2004年12月21日 今日のアルバイト 【古書業の格言】

年末になると、大型古書市の回数が増えてきます。
古書市は大きなデパート(京王、松屋伊勢丹など)や、古書会館、商店街などで開催されます。全国各地の古書店が大催しもの場などを利用して、大々的に商品を売り出すバザーのようなものです。*1

最近は、そんな事情を反映してか、古書市のための書籍の値付けや梱包の業務が多くなってきました。
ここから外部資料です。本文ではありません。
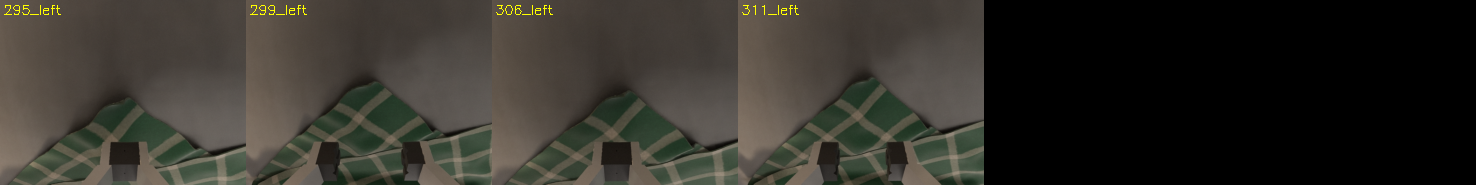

古書市は色んなお客さんが来られるので、それぞれの古書店は、開店以来強みとしている分野だけでなく、様々なジャンルの本を揃えます。
今日の業務では、画集の整理をしました。僕がアルバイトしている店は美術はそこそこですが、自分自身も美術に疎かったこともあって、画集をこんなに沢山見るのは初めてでした。画家にはそんなに詳しくないのですが、数ある画集の中でも、ハインリッヒ・フォーゲラー*2という方の画集に本能的に惹かれました。淋しげな美しさと繊細な線がミュシャっぽくあり、彩色の仕方がモネっぽくもあり・・・個人的に好きな画家と雰囲気が似ていたので、魅力を感じました。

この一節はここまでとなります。